Paolo Gregoletto, Trivium
The Black Album is each member of Metallica playing to their strengths. The songwriting refused to deviate from that goal and ultimately it paid off. They took a leap of faith not many bands would dare to take or even have the skill to attempt. It has held up as the standard for a band trying to break beyond the confines of the genre that made them. I think there is a good reason so many bands, media, and fans call other artist’s albums their Black Album.
Ben Thatcher, Royal Blood
It really brought heavy music to the masses. There are so many people my age that got into metal through the Black Album, even though we would have only heard it 10 years or more after it came out. A hell of a lot of musicians playing these days probably wouldn’t be if it wasn’t for that album. I first heard it when I was quite young. It inspired me to play the drums in a way to serve the songs. Keep it simple and solid, and not overplay. Lars [Ulrich] is a pioneer in drumming.
Doc Coyle, Bad Wolves
I think it comes down to two things: songs and sonics. It’s a level of universally appealing songwriting that Metallica has never achieved before or after. It’s an authentically metal album that even non-metal fan listeners can comprehend as being undeniably good. And from a tonal and production standpoint, it’s still the benchmark for all heavy albums. James [Hetfield’s] voice never sounded better. Kirk [Hammett’s] solos are the most iconic he’s written. The drum sounds are the biggest I can think of and we get actual low-end through Jason [Newsted’s] bass playing. It’s the ultimate standard by which all metal albums are measured.
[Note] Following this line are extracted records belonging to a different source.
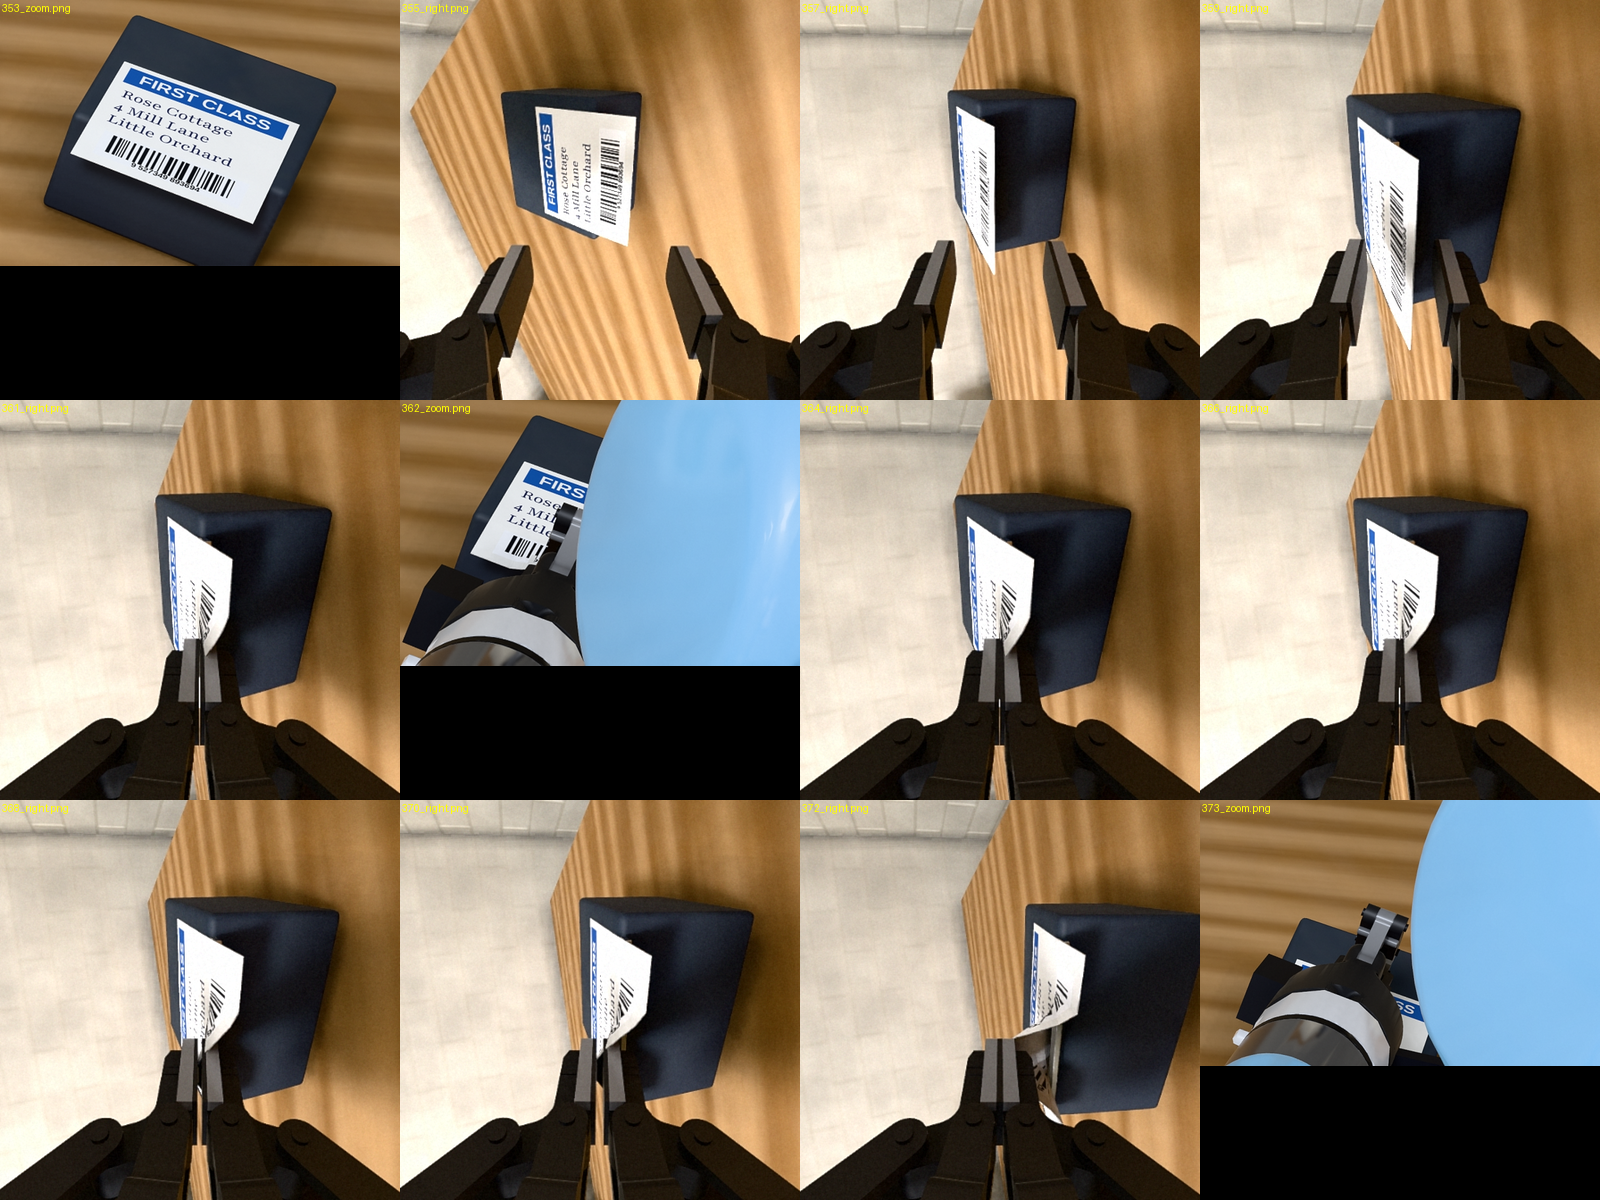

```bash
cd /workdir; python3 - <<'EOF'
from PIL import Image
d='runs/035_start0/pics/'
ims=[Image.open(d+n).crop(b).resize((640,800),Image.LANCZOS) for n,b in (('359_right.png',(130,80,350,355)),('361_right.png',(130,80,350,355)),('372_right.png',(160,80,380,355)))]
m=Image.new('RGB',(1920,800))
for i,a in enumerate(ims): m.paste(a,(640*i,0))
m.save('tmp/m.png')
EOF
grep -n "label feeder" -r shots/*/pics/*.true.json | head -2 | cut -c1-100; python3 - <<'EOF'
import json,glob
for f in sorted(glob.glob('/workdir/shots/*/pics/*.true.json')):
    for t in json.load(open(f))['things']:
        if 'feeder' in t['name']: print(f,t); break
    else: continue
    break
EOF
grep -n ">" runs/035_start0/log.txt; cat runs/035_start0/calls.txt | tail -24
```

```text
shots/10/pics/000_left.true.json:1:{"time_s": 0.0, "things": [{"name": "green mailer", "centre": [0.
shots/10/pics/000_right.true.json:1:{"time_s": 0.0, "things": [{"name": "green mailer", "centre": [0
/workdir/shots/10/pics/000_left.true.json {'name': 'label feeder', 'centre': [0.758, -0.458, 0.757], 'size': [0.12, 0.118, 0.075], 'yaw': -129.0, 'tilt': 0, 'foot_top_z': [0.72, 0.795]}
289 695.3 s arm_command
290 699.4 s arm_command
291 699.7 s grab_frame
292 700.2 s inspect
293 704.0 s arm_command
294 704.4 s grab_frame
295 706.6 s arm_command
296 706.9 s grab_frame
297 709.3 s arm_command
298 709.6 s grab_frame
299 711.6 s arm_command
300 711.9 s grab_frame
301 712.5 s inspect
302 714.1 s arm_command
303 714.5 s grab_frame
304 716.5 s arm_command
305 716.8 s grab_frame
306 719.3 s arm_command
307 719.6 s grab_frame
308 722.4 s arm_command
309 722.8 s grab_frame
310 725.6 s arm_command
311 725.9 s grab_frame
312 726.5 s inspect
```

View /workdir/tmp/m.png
It’s the most personally formative album in my life. Even though I think Master of Puppets is the best metal album ever made, the Black Album is the most important metal album. Subjectively for me, but objectively for the culture. It inspires thousands of people to buy the album every week to this day. Its simplicity and relatability influence young people—who weren’t even alive in 1991—every day to pick up instruments and yearn to make that heavy, crunchy, beautiful noise. [The Black Album] is why I am here 30 years later with a career as a metal musician and continues to be the lifeblood of future generations of headbangers.
Eddie Argos, Art Brut
The Black Album sounds like 12 magic spells—it’s totally enchanting. It doesn’t really sound like anything else: Not even Metallica if their own old grumpy fans are to be believed. It’s undeniably brilliant. Even after Britpop came along and steamrolled every stereo at a teenage party in the UK into Blur and Oasis and Pulp, somehow the Black Album remained. Its magic power maintained its grip between Suede and Supergrass, late at night, on CD players in kitchens where parents have gone away for the weekend, up and down the country.
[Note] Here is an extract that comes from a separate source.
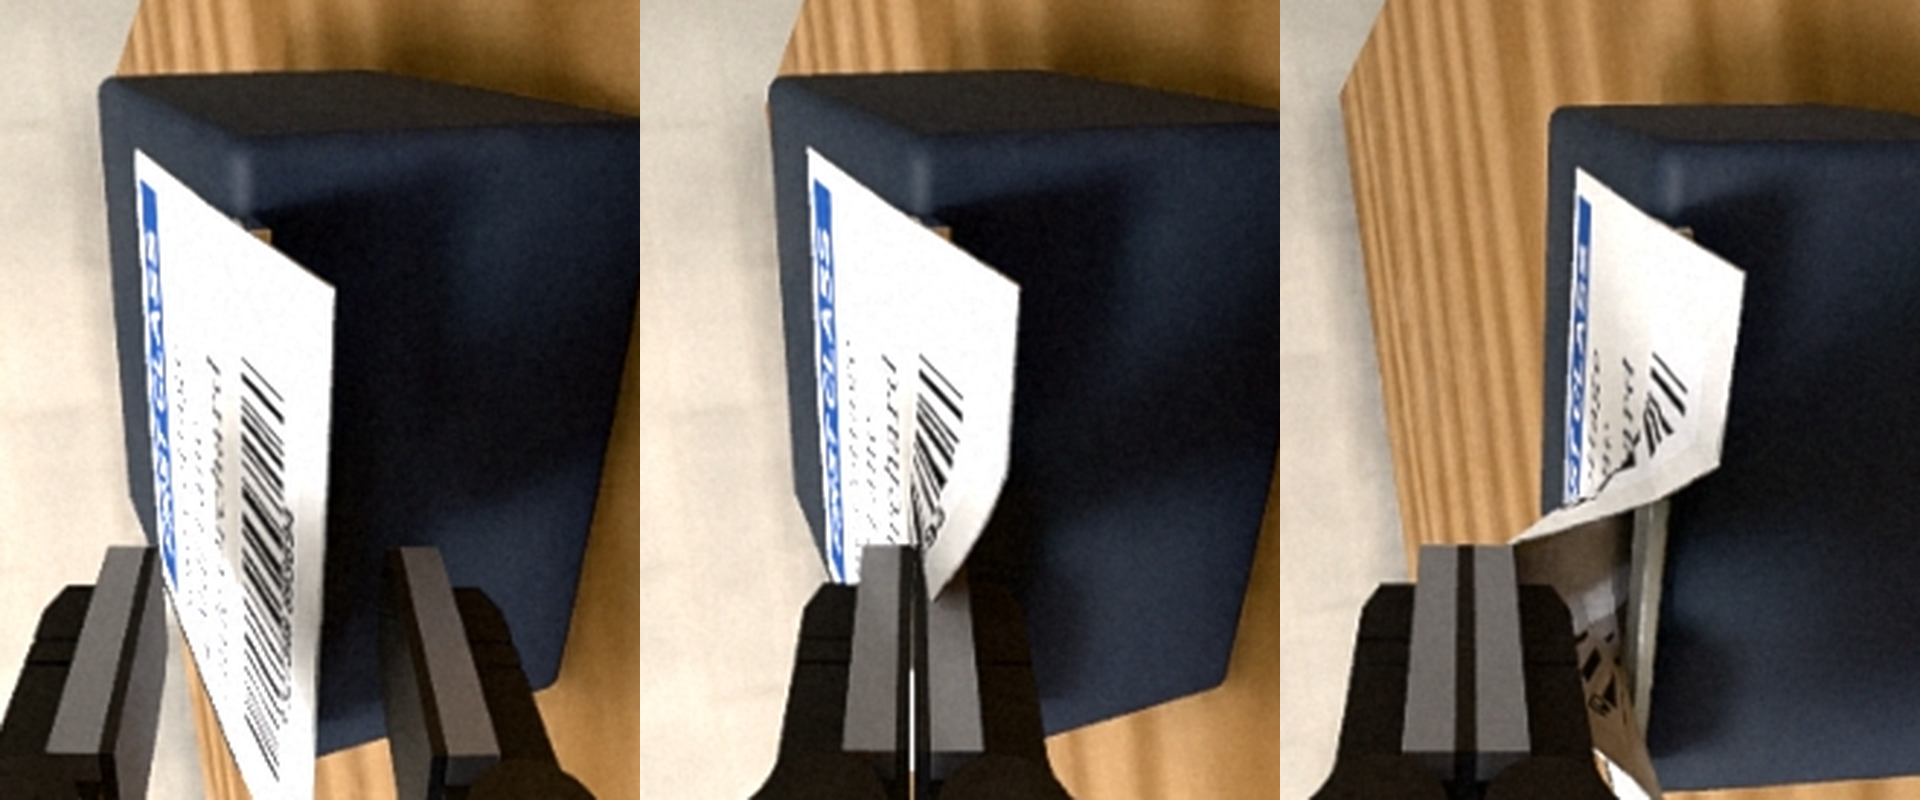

It’s the record that made me a Metallica fan. I’m a completist and had to hear the earlier albums. It’s how I became friends with Ian Catskilkin from Art Brut. So no Metallica, no Art Brut. We’ve woven some Metallica into our band, too. We often come onstage playing the riff from “Enter Sandman,” and even have lawsuit-baiting “Masters Of Pop Hits” t-shirts. Man, I love Metallica.
The Hu
The Black Album was truly iconic. We used to listen to the album in Mongolia just like millions of others around the world. The music and energy of the songs transcends time and generations of listeners. We grew up listening to the Black Album so that influenced our taste in music as artists. Still today, we enjoy and jam out to the songs, so we were really honored to be part of The Blacklist.
Michael Poulsen, Volbeat
There’s such an overwhelming dynamic confidence in the sound of the Black Album that at any specific time, it will blow you away. But maybe it is also because Bob Rock knew what he was about to do when he heard the quality in the songs and the signature sound that was already there in their playing, and Metallica didn’t. I mean, they didn’t hear or look at it the same way with the same ears or glasses until Bob showed them what each member had the potential to do.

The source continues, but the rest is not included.